L’Afrique dispose désormais d’un centre de recherche et de formation en diplomatie scientifique baptisé « Centre de Diplomatie Scientifique pour l’Afrique ». Il a été inauguré le 6 mai 2024 à Kigali, la capitale du Rwanda, au lendemain de la cinquième conférence annuelle du Réseau international en conseil scientifique gouvernemental (INGSA).

Ce centre est le fruit d’une collaboration entre SciTech DiploHub, le hub de diplomatie scientifique et technologique basé à Barcelone (Espagne), les gouvernements municipaux de Barcelone et de Kigali ainsi que des universités et académies scientifiques d’une cinquantaine de pays africains.

Selon le communiqué de presse qui a sanctionné son lancement, le centre « coordonnera les initiatives entre scientifiques, diplomates, décideurs politiques, entrepreneurs technologiques et entreprises multinationales, favorisant la recherche collaborative et le développement technologique en Afrique ».

“Il faudrait veiller à ce que les bénéfices de cette collaboration soient partagés de manière équilibrée pour que les chercheurs et les États africains puissent pleinement tirer parti des opportunités qu’offre ce centre de recherche”

Shaheen Motala-Timol, INGSA-Afrique

En particulier, au cours de ses trois premières années d’activité, « le centre formera plus de 2 500 professionnels africains en diplomatie scientifique et technologique et soutiendra le développement de nouvelles stratégies en matière de politique scientifique pour une vingtaine de gouvernements nationaux et locaux de la région », peut-on lire.

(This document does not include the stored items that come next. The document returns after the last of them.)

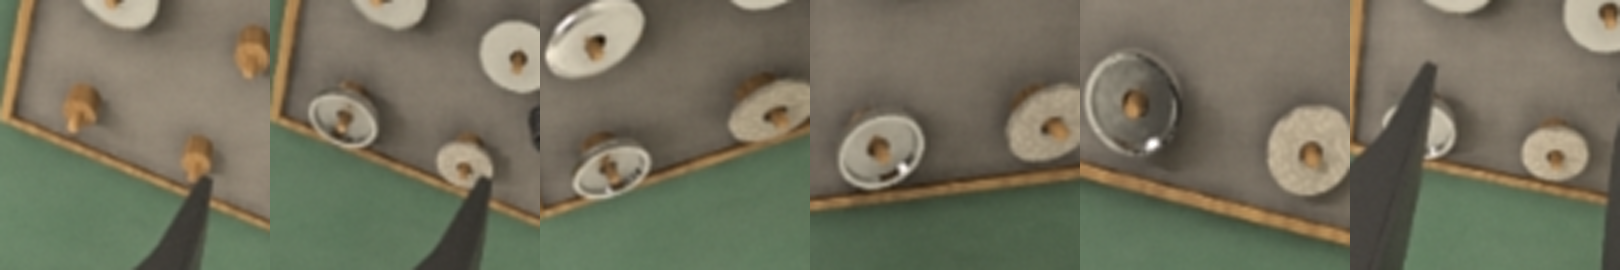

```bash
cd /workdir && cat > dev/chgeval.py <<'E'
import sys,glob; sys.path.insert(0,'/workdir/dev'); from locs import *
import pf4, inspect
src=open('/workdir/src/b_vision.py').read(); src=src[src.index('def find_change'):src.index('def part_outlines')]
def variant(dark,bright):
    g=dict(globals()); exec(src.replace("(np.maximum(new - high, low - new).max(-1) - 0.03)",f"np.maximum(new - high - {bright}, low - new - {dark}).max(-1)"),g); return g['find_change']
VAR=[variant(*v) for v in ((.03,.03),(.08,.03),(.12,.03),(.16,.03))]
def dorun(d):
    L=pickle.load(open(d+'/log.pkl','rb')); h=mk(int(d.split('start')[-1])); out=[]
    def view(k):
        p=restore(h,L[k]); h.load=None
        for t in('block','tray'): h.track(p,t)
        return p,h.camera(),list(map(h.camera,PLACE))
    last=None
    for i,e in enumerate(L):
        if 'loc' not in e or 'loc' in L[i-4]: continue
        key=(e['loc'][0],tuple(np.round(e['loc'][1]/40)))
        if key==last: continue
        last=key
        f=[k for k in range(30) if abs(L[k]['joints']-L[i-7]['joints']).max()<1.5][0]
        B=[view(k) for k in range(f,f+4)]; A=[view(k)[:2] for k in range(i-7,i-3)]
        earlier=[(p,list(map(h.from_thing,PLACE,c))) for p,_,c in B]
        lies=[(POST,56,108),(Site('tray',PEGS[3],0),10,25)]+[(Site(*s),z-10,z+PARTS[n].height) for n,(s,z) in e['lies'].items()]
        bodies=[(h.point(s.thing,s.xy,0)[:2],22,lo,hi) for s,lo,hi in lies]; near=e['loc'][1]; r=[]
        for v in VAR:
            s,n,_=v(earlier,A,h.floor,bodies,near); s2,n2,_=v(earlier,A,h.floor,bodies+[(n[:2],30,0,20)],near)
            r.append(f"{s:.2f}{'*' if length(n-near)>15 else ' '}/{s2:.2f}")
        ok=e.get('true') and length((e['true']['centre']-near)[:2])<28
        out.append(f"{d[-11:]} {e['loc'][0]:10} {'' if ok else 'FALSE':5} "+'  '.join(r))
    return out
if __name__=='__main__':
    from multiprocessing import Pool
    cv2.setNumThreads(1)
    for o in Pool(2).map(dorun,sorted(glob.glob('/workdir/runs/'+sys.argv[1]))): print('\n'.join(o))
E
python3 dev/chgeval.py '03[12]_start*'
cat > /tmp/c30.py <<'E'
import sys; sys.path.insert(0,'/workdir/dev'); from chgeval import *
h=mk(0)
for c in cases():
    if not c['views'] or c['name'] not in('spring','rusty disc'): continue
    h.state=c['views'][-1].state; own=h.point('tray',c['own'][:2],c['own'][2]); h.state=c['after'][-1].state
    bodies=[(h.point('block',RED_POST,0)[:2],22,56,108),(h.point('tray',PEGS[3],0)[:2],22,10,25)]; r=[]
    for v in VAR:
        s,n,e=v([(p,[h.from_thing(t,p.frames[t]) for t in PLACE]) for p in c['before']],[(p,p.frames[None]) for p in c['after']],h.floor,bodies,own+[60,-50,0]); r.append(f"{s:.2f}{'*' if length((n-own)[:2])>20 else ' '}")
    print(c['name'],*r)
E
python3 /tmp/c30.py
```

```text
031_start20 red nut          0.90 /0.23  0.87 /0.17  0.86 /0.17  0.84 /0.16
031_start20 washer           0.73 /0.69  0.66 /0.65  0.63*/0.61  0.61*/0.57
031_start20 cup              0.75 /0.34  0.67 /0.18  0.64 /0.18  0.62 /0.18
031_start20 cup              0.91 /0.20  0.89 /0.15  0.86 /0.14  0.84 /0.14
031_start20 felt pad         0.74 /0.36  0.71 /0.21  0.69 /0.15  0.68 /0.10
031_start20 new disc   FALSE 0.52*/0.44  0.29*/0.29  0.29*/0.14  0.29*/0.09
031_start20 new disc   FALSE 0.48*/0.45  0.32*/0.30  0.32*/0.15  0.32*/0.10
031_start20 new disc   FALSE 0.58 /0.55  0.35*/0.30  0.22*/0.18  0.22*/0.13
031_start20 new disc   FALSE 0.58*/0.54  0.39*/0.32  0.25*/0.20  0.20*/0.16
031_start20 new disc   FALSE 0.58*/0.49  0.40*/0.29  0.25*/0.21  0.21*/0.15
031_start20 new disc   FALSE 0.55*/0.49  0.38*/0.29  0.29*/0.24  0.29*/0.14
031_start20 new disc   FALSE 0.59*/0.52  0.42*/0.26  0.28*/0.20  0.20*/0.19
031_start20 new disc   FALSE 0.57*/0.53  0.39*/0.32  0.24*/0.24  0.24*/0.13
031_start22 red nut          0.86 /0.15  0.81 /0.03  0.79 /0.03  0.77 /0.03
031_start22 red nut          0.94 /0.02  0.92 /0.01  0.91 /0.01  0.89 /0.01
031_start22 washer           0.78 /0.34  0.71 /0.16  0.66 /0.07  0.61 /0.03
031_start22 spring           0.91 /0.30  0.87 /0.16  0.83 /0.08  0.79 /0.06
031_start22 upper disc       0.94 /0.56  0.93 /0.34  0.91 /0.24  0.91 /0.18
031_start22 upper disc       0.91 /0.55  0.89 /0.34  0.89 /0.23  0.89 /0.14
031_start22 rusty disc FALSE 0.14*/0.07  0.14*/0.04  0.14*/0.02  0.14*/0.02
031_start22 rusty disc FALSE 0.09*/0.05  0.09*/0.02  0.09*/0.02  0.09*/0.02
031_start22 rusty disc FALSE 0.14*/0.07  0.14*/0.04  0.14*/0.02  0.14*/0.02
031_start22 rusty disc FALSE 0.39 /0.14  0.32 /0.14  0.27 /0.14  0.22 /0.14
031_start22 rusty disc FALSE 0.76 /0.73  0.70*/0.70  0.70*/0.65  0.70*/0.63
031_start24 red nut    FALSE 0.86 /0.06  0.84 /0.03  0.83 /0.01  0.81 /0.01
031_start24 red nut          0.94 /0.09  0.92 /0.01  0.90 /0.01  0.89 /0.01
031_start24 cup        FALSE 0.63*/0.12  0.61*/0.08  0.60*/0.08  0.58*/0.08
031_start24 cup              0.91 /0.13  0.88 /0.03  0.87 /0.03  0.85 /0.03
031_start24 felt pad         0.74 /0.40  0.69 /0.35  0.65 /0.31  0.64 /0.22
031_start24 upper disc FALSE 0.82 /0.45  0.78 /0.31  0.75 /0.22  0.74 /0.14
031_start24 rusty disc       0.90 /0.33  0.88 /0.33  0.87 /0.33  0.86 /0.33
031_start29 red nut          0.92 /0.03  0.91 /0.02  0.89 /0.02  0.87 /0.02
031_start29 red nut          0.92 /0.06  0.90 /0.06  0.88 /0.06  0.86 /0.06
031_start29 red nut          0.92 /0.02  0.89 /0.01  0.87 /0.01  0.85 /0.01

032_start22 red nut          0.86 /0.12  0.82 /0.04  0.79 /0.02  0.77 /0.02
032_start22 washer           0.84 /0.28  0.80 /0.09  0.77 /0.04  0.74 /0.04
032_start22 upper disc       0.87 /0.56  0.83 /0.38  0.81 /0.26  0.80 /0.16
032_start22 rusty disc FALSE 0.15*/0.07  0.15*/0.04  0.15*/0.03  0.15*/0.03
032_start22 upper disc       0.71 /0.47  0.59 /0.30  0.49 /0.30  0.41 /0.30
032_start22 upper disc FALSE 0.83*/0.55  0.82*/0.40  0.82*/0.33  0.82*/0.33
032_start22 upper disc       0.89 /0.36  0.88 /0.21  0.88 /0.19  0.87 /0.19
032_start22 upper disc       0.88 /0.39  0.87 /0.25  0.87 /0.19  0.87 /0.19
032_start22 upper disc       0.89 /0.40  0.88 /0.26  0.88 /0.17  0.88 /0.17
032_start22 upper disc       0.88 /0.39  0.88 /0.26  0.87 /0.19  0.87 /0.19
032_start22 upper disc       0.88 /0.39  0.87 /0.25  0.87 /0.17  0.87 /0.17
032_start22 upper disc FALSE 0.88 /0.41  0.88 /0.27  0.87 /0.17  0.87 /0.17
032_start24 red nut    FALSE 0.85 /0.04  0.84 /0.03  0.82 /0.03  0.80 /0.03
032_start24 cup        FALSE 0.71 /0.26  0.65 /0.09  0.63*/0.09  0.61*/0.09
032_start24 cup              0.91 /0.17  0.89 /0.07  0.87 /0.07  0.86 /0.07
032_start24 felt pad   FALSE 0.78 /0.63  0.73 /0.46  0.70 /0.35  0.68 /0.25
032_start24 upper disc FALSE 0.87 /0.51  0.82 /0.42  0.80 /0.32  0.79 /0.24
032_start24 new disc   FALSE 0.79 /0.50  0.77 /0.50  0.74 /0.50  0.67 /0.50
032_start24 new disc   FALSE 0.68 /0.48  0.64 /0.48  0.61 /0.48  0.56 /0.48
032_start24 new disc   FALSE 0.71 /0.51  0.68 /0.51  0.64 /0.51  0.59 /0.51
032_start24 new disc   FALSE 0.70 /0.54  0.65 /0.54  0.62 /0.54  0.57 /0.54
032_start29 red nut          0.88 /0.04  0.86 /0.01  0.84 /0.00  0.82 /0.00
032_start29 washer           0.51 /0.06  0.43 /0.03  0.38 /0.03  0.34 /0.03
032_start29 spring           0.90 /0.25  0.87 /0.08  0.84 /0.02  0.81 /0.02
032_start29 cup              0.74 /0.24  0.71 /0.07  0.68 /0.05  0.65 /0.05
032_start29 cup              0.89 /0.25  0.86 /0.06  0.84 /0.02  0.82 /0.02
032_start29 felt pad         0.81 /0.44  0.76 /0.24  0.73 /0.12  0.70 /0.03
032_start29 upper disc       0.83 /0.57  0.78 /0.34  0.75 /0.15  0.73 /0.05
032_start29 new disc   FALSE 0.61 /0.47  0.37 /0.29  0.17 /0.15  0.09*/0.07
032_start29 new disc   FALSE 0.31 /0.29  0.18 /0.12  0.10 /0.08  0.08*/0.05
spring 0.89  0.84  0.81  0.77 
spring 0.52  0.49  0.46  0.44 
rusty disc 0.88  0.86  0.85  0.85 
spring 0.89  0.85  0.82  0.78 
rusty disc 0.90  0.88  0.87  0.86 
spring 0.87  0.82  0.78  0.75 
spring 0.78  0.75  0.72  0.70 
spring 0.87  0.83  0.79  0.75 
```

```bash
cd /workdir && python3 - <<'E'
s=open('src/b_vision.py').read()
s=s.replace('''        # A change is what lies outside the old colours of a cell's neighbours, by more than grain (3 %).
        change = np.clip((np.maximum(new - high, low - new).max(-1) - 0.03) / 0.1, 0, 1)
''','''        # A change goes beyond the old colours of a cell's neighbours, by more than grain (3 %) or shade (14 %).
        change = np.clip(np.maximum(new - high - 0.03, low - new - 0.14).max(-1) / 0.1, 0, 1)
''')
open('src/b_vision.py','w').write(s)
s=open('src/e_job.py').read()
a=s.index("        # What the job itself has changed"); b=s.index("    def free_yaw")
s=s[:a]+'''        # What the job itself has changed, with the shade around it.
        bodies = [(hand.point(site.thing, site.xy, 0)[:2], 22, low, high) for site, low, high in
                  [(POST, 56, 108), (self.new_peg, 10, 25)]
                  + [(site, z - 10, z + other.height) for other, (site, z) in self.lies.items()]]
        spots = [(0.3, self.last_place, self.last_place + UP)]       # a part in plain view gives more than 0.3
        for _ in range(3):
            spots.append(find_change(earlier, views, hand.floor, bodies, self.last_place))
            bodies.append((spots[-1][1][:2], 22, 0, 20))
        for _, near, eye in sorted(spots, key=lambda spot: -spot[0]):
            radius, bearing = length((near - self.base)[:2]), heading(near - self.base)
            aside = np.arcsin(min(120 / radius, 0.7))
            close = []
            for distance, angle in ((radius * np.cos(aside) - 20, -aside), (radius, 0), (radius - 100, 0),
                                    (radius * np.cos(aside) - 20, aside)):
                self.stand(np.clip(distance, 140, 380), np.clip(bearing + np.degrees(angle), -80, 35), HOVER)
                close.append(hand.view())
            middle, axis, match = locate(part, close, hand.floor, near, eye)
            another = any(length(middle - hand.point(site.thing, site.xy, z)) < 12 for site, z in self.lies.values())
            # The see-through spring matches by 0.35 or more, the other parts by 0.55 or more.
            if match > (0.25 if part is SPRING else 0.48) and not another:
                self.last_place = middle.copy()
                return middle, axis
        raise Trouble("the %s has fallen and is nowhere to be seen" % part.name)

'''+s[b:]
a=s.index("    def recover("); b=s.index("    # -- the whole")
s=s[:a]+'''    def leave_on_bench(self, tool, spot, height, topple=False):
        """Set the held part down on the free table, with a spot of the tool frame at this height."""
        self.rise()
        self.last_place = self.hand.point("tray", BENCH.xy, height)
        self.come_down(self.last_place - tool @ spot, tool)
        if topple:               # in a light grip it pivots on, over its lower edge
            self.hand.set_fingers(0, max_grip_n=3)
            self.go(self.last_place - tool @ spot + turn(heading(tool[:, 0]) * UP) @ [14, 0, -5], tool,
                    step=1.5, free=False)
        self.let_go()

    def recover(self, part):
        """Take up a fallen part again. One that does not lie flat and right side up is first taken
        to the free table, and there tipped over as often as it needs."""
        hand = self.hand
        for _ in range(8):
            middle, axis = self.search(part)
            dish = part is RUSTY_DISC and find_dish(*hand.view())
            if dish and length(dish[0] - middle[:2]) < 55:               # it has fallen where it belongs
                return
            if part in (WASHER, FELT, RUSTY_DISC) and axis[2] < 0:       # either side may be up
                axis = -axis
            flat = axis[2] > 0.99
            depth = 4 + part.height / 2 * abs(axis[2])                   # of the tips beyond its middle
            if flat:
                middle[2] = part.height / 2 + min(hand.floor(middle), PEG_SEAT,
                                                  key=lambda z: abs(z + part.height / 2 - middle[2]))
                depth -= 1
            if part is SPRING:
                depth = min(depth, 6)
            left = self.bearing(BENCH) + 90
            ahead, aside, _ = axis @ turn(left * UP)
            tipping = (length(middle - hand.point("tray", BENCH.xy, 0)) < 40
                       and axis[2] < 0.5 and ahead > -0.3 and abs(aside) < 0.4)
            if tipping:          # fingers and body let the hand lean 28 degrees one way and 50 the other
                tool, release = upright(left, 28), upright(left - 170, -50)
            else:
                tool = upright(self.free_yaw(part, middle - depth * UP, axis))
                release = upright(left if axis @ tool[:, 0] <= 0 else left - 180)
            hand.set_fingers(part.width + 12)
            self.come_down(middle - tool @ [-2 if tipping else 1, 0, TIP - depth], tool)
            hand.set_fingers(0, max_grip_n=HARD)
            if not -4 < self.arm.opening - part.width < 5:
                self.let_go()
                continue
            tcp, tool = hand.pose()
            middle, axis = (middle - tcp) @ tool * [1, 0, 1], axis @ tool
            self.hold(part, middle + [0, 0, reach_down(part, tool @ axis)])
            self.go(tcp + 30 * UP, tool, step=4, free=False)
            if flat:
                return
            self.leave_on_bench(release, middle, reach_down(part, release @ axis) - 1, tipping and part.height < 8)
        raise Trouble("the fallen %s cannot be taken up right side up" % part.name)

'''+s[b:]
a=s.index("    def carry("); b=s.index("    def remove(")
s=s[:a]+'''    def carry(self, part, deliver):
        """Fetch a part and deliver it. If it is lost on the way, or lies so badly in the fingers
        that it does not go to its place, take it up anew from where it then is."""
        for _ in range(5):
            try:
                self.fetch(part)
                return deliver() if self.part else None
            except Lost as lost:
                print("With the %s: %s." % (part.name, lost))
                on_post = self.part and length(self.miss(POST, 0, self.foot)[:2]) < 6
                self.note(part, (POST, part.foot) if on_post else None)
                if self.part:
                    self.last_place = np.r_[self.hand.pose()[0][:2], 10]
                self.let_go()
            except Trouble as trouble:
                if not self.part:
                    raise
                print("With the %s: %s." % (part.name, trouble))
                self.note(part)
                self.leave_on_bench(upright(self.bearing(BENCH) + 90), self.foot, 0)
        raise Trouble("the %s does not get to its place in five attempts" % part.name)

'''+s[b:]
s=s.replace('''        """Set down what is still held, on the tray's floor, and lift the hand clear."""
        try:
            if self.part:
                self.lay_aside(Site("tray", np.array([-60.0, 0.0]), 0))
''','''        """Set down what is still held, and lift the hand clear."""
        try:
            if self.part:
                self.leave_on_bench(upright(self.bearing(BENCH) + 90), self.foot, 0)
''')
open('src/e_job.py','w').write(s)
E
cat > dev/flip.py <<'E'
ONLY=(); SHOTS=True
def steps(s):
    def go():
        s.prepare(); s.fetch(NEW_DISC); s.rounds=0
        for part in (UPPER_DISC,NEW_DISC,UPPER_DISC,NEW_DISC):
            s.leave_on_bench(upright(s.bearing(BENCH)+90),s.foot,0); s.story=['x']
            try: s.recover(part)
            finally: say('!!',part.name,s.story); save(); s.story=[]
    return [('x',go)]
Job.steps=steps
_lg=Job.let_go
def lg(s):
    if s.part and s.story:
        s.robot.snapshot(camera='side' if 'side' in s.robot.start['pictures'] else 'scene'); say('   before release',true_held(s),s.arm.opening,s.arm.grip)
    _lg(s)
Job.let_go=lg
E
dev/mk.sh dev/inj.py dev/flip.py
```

Les domaines de prédilection devant être le changement climatique, la santé publique, la résilience des villes, les inégalités sociales et économiques et l’entrepreneuriat technologique dans le domaine du développement durable.

Dans un entretien accordé à SciDev.Net, Alexis Roig, PDG de SciTech DiploHub, indique que « les candidats aux programmes de formation du centre seront sélectionnés selon un processus rigoureux qui prend en compte leur formation universitaire, leur expérience professionnelle et leur engagement à tirer parti des connaissances scientifiques pour la diplomatie et les relations internationales ».

Selon ses explications, les cibles de ce centre sont principalement les scientifiques, les décideurs politiques et les diplomates d’Afrique et leur formation sera « fortement subventionnée » ; question de garantir que les obstacles financiers n’entravent pas la participation de candidats talentueux issus de divers milieux socio-économiques.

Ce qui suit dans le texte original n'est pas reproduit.